Впереди раздались голоса. Я забежал в проём двери развалившегося дома: крыши не было, и единственное, что укрывало меня от улицы - стена толщиной сантиметров в тридцать. Разговаривали на немецком, не так громко как утром, но так же уверенно. Под ногами предательски трещали осколки стекла и бетона, любое движение ногой могло свести меня с немцами с глазу на глаз. Я замер и боялся дышать, когда начал слышать идеальный, почти дикторский баритон и вторящий ему высокий и мерзкий голосок на расстоянии пяти-шести шагов. Слава Богу с ними не было собаки. Голоса утихли, но я не сразу решился выглянуть на улицу.

На окраинах Минск все меньше походил на город и моему взору предстали обычные деревянные дома, которыми была полна наша деревня. Я добрался до места к утру.

— Стой, далёко собрался? — мужичок в гражданском сидел на лавке возле ворот и курил папиросу. Говорить ему про то, что я ищу ополченцев или нет?

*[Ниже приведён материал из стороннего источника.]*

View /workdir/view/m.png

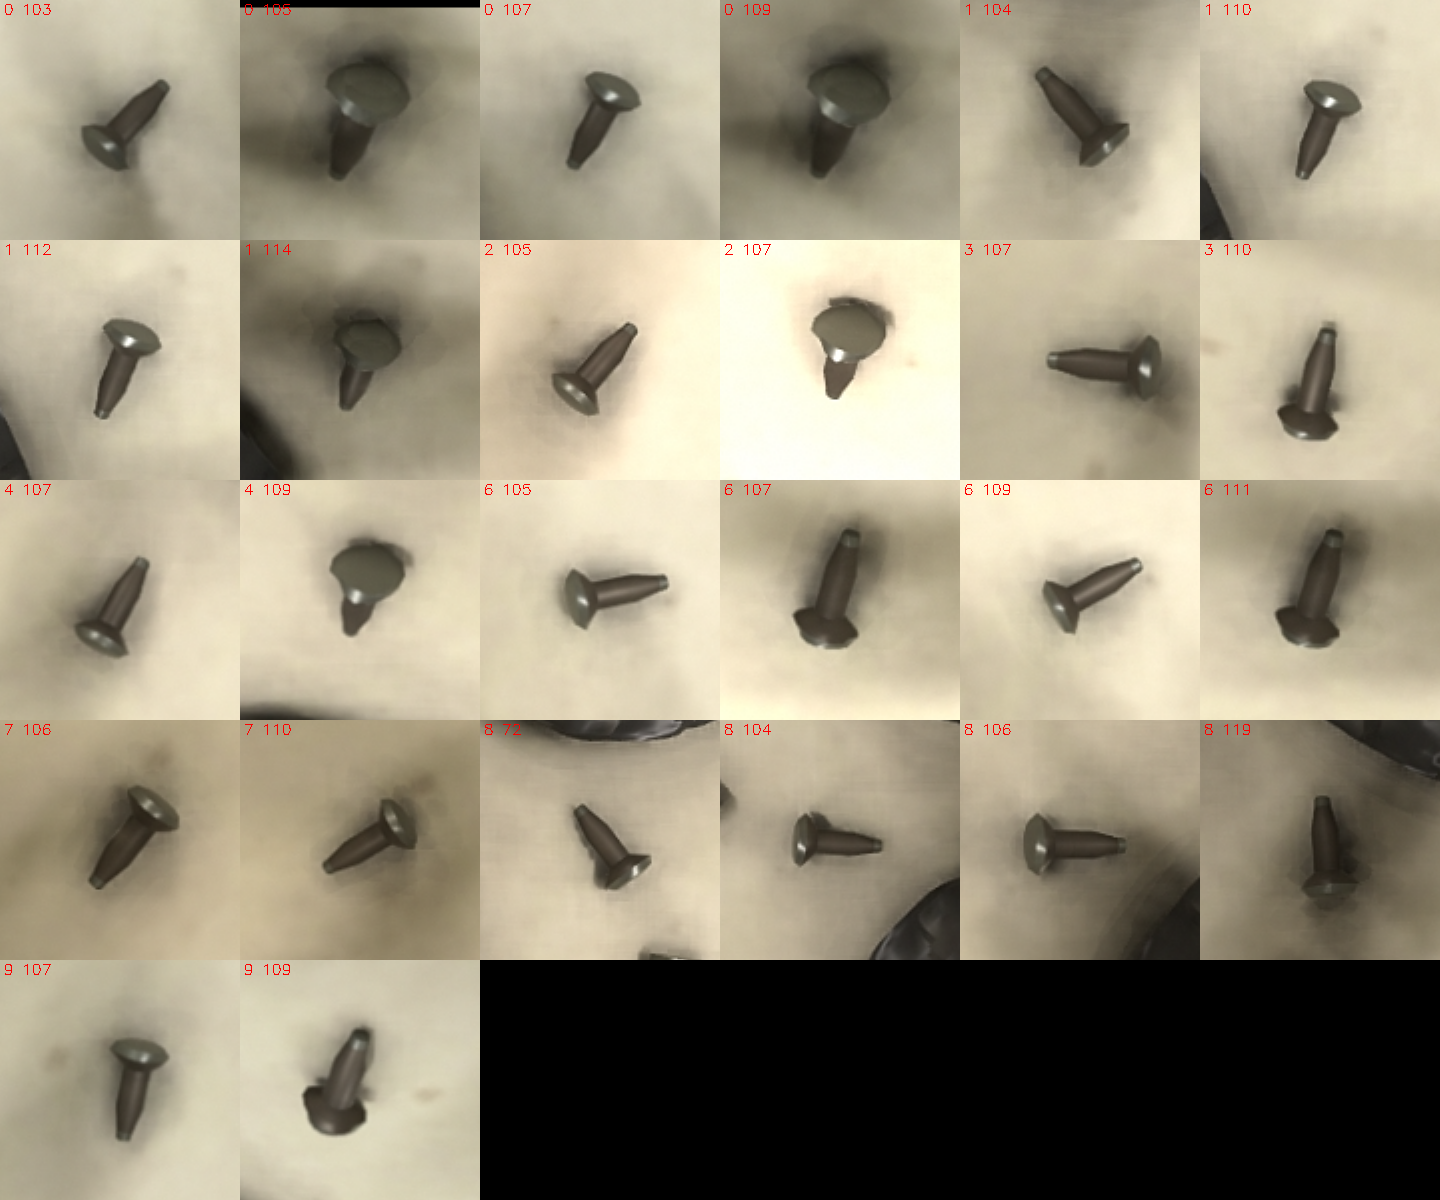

На немца он не похож, но кто его знает, может и сюда дойти успели. — Чего молчишь? Язык отрезали? Худющий, не кормили что ль?

— Я пешком с Ломжи пришел.

— Иди ты, живым пришел? С самой границы? Есть-то хочешь?

— Не отказался бы.

— Тебя как звать-то? — мужичок позвал меня к себе во двор.

— Василием, — не успел я зайти, как меня прижали к воротам два мужика покрепче, через их плечи были перекинуты винтовки. Тот что встретил меня на лавке стоял позади них.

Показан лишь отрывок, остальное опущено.